特に社会保険料は役員報酬が一定額を超えると上限に達しますが、それまでは増え続けるため、手取り額に大きな影響を与えます。

効果的な節税対策7選

役員報酬の調整以外にも、会社と個人で税負担を軽減するための効果的な節税方法があります。

効果的な節税対策

  1. 配偶者を役員にして所得分散
  2. 役員社宅制度の活用
  3. 通勤手当の支給
  4. 出張日当の設定
  5. ふるさと納税
  6. 小規模企業共済への加入
  7. 個人型確定拠出年金(iDeCo)

1. 配偶者を役員にして所得分散

配偶者を役員として加え、適切な役員報酬を支払うことで世帯全体の所得を分散し、所得税・住民税の負担を減らすことができます。

税理士 森健太郎
税理士 森健太郎からひと言
【重要】名義だけの役員報酬は否認される
配偶者に役員報酬を支払う場合は、業務の実態があるかどうか税務署が厳しく確認します。名義だけの役員報酬は否認される可能性があるので、ご注意ください。

2. 役員社宅制度の活用

会社が契約した住宅を役員に社宅として貸し出し、役員から一定額の家賃を支払ってもらう制度です。

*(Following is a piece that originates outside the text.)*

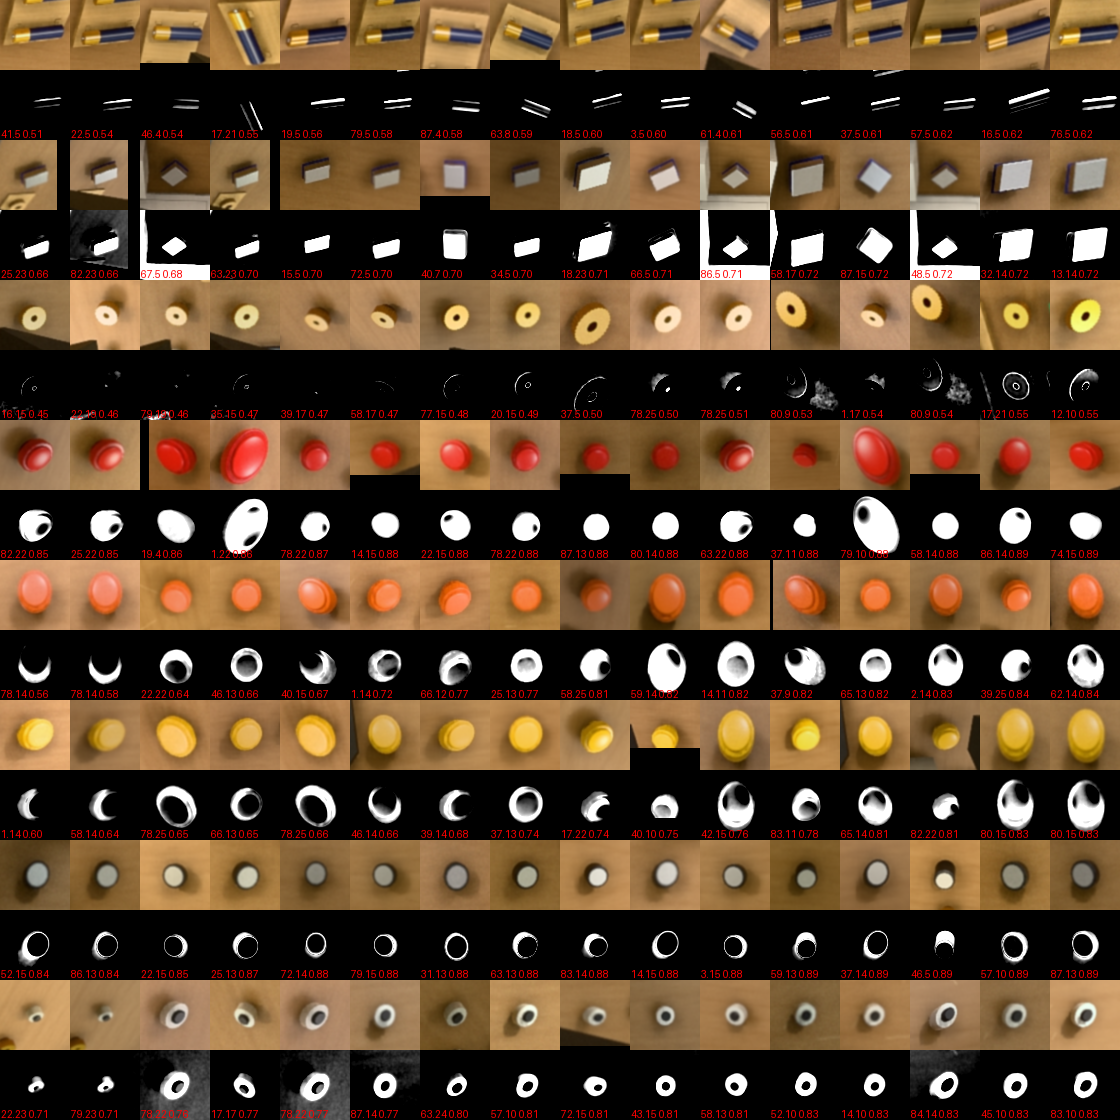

会社側は家賃の半額以上を経費として計上でき、結果利益が減るので法人税が下げられます。また個人側は、家賃が低く抑えられるので自己負担が減ります。

役員社宅制度の活用例
市場家賃16万円のマンション ・会社が全額払って、役員から一定額(8万円)を徴収
・会社は8万円を経費計上、役員は8万円の実質負担のみ

実際には、もう少し細かい規定があります。社宅の面積や、自己所有の社宅か小規模住宅の社宅かによっても、経費として計上できる金額が変わります。
詳しくはこちらをご確認ください。

参考:役員に社宅などを貸したとき|国税庁

3. 通勤手当の支給

非課税の通勤手当(最大月15万円まで)を設定することで、報酬とは別に支給しつつ節税が可能です。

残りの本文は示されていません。